In this webinar, Dr. Packer reviews his recent work in which he utilized a Spatial Light Modulator (SLM) interfaced to a multiphoton microscopy system in order to simultaneously use optical stimulation and optical recording to study neural networks. A major benefit of the use of the SLM is that tens of neurons can be simultaneously stimulated, while at the same time imaging neuronal activity in a field using a calcium indicator.

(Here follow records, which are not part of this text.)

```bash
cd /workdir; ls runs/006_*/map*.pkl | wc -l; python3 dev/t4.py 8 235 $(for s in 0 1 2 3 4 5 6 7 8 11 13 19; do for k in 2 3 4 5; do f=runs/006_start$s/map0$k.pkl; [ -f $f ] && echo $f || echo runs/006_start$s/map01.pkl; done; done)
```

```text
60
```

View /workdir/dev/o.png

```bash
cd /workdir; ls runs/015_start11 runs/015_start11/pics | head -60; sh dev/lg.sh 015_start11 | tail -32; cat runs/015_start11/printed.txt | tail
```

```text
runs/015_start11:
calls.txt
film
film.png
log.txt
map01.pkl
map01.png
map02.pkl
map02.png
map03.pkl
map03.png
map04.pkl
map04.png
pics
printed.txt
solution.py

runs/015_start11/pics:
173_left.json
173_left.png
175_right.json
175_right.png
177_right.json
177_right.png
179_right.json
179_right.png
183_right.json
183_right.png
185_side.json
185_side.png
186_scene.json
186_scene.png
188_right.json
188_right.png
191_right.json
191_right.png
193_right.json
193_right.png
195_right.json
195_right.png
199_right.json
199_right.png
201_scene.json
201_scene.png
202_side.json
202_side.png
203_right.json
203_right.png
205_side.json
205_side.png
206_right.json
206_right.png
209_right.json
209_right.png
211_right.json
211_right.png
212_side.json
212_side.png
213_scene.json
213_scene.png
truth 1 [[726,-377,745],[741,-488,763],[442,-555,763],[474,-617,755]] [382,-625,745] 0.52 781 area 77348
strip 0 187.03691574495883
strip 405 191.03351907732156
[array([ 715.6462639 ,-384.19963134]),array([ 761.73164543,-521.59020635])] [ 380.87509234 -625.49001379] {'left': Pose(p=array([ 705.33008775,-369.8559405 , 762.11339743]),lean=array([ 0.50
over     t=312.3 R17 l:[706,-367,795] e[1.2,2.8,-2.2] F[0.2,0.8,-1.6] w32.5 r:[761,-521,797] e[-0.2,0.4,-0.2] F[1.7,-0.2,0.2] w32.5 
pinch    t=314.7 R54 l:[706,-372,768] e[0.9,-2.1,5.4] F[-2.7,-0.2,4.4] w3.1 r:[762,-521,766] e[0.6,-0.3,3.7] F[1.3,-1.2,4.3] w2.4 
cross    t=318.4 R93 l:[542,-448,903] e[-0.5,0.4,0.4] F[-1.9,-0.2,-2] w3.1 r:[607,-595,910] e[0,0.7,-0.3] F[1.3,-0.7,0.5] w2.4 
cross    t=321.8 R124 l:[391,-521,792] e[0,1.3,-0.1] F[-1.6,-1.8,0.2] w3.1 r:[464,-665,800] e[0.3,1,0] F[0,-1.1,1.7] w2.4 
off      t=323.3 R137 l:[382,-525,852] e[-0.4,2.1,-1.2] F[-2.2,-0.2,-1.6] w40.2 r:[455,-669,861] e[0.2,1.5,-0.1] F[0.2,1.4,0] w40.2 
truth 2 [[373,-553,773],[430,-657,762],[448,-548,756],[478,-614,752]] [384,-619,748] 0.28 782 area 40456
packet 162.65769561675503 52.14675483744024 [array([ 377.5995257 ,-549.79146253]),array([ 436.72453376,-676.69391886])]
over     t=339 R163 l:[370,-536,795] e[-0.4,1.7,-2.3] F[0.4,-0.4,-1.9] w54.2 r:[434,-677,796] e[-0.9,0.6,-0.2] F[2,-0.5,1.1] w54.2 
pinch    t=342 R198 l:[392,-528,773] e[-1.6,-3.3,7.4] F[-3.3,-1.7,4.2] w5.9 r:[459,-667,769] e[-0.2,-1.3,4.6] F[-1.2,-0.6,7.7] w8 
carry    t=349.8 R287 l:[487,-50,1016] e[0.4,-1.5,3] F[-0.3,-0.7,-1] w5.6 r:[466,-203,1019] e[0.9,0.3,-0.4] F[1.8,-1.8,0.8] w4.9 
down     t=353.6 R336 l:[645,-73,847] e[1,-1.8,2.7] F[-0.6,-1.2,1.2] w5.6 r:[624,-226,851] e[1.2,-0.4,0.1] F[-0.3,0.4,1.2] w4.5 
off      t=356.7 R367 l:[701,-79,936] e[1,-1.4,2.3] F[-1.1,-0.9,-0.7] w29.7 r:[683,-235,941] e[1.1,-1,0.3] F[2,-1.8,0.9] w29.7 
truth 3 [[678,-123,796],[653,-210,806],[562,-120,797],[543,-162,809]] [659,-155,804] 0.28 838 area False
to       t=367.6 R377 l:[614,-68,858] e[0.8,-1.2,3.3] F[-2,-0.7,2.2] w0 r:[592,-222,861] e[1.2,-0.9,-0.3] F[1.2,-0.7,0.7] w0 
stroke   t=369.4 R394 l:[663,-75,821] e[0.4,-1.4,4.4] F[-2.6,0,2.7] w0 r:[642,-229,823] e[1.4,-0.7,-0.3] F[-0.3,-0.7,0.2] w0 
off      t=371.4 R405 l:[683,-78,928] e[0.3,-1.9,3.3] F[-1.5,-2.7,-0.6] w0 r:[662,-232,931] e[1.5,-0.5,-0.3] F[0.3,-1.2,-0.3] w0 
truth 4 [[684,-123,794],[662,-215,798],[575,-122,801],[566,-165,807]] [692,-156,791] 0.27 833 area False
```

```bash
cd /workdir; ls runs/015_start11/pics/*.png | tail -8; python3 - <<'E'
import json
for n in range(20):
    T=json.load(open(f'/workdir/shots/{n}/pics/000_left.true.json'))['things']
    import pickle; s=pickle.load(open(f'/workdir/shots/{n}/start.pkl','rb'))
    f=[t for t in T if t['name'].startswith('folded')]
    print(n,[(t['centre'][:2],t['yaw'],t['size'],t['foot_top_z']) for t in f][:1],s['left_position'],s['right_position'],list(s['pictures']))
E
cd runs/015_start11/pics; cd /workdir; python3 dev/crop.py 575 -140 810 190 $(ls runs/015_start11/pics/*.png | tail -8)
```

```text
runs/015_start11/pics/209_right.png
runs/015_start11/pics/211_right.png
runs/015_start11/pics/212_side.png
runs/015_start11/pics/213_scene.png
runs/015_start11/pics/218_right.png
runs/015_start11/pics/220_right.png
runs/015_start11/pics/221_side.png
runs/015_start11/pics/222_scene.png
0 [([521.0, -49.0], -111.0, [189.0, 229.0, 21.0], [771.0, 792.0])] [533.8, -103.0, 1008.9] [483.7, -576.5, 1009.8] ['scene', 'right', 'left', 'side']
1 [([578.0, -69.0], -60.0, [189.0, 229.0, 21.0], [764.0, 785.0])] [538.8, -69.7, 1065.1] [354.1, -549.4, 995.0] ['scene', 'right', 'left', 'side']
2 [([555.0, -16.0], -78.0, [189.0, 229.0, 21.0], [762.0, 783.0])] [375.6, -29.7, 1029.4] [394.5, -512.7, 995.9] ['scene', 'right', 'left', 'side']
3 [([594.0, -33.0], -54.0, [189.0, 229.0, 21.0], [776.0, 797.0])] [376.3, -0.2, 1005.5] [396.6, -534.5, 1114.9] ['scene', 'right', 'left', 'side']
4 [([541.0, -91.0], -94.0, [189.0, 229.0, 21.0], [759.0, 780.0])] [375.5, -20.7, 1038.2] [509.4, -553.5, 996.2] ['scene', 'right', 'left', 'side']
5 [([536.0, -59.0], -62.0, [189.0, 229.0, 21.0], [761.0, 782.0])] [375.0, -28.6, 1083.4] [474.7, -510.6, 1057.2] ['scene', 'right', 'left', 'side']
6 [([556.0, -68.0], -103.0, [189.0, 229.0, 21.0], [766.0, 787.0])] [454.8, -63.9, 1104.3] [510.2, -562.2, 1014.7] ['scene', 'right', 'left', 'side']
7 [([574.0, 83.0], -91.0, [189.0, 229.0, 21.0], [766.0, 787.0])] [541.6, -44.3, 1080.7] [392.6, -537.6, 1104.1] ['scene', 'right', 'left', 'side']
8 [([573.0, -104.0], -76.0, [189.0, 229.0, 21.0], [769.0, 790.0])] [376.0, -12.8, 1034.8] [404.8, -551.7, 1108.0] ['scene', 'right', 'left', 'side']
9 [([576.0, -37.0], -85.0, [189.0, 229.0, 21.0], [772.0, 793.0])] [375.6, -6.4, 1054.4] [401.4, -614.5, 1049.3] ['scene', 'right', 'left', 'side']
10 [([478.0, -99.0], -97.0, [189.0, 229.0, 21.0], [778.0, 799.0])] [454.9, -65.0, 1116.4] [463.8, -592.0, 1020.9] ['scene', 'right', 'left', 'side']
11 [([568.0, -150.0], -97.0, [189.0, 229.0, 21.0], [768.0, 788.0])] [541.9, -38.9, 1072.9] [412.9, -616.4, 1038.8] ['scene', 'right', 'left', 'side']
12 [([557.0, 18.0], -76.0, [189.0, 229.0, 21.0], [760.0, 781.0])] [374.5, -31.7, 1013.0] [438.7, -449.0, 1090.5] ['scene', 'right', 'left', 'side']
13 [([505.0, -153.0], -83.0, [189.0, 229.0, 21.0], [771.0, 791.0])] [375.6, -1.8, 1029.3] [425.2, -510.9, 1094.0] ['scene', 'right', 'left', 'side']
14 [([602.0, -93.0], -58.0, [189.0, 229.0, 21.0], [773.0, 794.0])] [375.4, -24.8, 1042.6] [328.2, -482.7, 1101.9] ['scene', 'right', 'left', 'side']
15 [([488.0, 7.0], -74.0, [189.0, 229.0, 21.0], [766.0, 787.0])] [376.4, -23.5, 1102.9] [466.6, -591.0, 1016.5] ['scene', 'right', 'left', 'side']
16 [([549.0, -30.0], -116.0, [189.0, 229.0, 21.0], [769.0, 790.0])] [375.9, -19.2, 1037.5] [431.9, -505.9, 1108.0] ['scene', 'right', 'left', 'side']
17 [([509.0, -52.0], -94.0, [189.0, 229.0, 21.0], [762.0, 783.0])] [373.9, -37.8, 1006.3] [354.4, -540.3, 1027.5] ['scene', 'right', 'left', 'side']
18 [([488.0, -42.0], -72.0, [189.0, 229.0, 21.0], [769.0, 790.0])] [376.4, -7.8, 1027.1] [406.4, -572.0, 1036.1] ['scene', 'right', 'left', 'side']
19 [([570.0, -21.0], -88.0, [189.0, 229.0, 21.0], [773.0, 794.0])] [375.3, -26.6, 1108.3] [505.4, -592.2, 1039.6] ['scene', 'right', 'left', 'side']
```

Dr. Packer explores principles of the use of SLMs for the study of neural networks, including data demonstrating the validity of the approach. He also discusses how the use of SLMs as part of multiphoton microscope systems will impact future research on neural networks in vivo in awake behaving animal paradigms.

Speaker

Dr. Adam Packer
Dr. Adam Packer
Wellcome Trust Sir Henry Dale Fellow, University of Oxford
Dr. Packer has over 15 years of experience designing, building, and optimising multiphoton microscopes to expand their capabilities, with specific expertise in optogenetics, calcium imaging, multi-cell targeted photostimulation, digital holography, and software development. He studied neuroscience and biomedical engineering at MIT before completing a PhD at Columbia University with Dr. Rafael Yuste. As a Marie Curie Fellow at University College London in Dr. Michael Häusser’s lab, Adam developed a new approach using two-photon imaging and optogenetics to both readout and manipulate neural circuit activity in vivo. He has a strong interest in technology dissemination and accessibility, with a track record of combining experimental, computational, and theoretical approaches to design experiments and analyse data to understand structure and function in neural circuits. His research group is based at University of Oxford and uses all-optical interrogation techniques he has helped pioneer to investigate neural coding principles in behaving animals.